Again, expecting a manufacturer to support accessories that it has no control over is ... illogical.
OK, so, let's use my PC as an example. It has USB ports, and I can plug all sorts of things into them, most commonly memory sticks and a card reader. Microsoft don't force me to buy memory sticks only from them, I can use any make of stick I want and be pretty damned sure that it'll work, as USB is USB.
Now let's look at Apple. It has a USB port on the side of the iPad, but one that uses a very slim USB connector, the same as the one on one or two other thin USB devices. It comes with a standard USB lead that plugs into this to charge the thing, but which is the wrong way around to connect to a USB SD card reader. So, my wife does an entirely logical thing and goes into a camera store to buy a card reader that accepts our camera cards and has the right sort of slim USB connector to fit the iPad. She (and I, and the camera store owner) had absolutely no way at all of knowing that Apple want us to only buy their specific hardware at this point, as there is nothing anywhere that makes this clear when you buy an iPad. The camera store owner is helpful, unpacks the thing, checks with my wife's iPad that it can read photos from the camera card OK and she goes away happy.
As far as we, or the camera store owner, are concerned we're not breaking any rules or laws and haven't purchased (or, in the case of the camera store owner, sold) anything that was counterfeit or illegal. In fact I checked, and the card reader we bought wasn't illegal or counterfeit, it just wasn't made by Apple. As far as all involved in this transaction were concerned a USB device had been purchased and it worked.

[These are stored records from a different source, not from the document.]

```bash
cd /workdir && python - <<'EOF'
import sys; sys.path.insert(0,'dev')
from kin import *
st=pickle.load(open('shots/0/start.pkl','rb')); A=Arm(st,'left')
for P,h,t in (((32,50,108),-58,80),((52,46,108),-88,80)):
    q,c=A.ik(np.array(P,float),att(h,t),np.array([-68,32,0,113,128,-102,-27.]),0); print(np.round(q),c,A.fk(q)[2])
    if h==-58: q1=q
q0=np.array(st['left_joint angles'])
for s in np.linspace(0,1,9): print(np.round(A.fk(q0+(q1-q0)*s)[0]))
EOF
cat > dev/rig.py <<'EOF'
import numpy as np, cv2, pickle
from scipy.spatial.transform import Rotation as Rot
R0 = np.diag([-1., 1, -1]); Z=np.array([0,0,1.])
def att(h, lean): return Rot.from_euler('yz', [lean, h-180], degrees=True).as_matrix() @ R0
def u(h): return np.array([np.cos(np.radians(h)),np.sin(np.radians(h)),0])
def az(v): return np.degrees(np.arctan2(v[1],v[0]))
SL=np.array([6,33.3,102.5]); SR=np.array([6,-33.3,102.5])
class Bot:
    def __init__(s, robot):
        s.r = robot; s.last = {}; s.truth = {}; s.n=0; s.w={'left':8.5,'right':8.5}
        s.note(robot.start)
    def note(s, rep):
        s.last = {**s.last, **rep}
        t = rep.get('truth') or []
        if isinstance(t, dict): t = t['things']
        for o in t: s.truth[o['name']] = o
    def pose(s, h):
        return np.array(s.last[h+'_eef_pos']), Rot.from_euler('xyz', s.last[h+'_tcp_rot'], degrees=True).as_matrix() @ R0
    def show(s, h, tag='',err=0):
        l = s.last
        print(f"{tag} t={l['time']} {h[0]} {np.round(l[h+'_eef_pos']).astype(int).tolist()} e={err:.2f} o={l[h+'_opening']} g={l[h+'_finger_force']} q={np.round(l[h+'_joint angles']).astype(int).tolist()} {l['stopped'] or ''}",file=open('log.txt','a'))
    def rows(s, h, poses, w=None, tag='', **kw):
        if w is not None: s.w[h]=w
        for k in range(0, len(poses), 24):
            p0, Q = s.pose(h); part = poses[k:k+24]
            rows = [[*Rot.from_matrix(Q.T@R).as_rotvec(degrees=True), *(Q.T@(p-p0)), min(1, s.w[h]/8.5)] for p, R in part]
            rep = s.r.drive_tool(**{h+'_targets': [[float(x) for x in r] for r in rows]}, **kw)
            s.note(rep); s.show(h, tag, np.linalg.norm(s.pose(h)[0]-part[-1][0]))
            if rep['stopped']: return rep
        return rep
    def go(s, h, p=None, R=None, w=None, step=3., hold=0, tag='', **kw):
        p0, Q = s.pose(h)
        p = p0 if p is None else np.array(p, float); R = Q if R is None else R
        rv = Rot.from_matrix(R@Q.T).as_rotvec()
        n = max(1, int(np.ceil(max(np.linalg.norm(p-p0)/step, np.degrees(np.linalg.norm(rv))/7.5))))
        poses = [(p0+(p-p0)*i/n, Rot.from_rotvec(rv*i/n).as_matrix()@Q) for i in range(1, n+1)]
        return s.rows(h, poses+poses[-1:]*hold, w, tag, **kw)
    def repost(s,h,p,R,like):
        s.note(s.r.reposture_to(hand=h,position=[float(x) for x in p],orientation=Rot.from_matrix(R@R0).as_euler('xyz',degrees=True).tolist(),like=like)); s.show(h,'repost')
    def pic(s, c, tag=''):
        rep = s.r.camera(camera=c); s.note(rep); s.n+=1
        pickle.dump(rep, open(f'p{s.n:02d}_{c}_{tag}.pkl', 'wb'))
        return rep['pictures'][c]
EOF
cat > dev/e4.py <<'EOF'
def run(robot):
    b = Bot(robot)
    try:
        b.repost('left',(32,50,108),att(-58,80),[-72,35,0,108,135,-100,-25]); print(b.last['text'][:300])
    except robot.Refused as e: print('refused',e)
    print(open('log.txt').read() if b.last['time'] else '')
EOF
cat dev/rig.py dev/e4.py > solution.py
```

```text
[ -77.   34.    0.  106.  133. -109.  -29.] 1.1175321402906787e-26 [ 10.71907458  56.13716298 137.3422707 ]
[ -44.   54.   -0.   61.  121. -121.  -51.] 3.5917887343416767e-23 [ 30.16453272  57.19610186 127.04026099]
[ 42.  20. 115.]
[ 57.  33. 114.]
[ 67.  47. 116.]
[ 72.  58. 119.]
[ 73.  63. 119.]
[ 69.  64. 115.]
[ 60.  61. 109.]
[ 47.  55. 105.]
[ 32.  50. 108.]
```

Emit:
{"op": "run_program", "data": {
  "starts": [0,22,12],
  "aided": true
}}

Apple then chose to brick this device a few weeks later, without warning, during an iOS update. They didn't brick it because it was counterfeit. They didn't brick it because they were providing support for it (it's just a USB memory device, so uses open USB standards). They bricked it because it wasn't made by Apple.
That is, to me, an unacceptable practice, and is why I will never, ever buy another Apple product. Had they given a warning, or made it clear that only Apple manufactured USB accessories would work with their products, then that would have been fair enough; we could have chosen to buy the iPad and accept that we had to only ever buy Apple accessories, or buy something else. The fact is that they didn't do this, they just did what FTDI have done an bricked something not made by them when it was plugged in.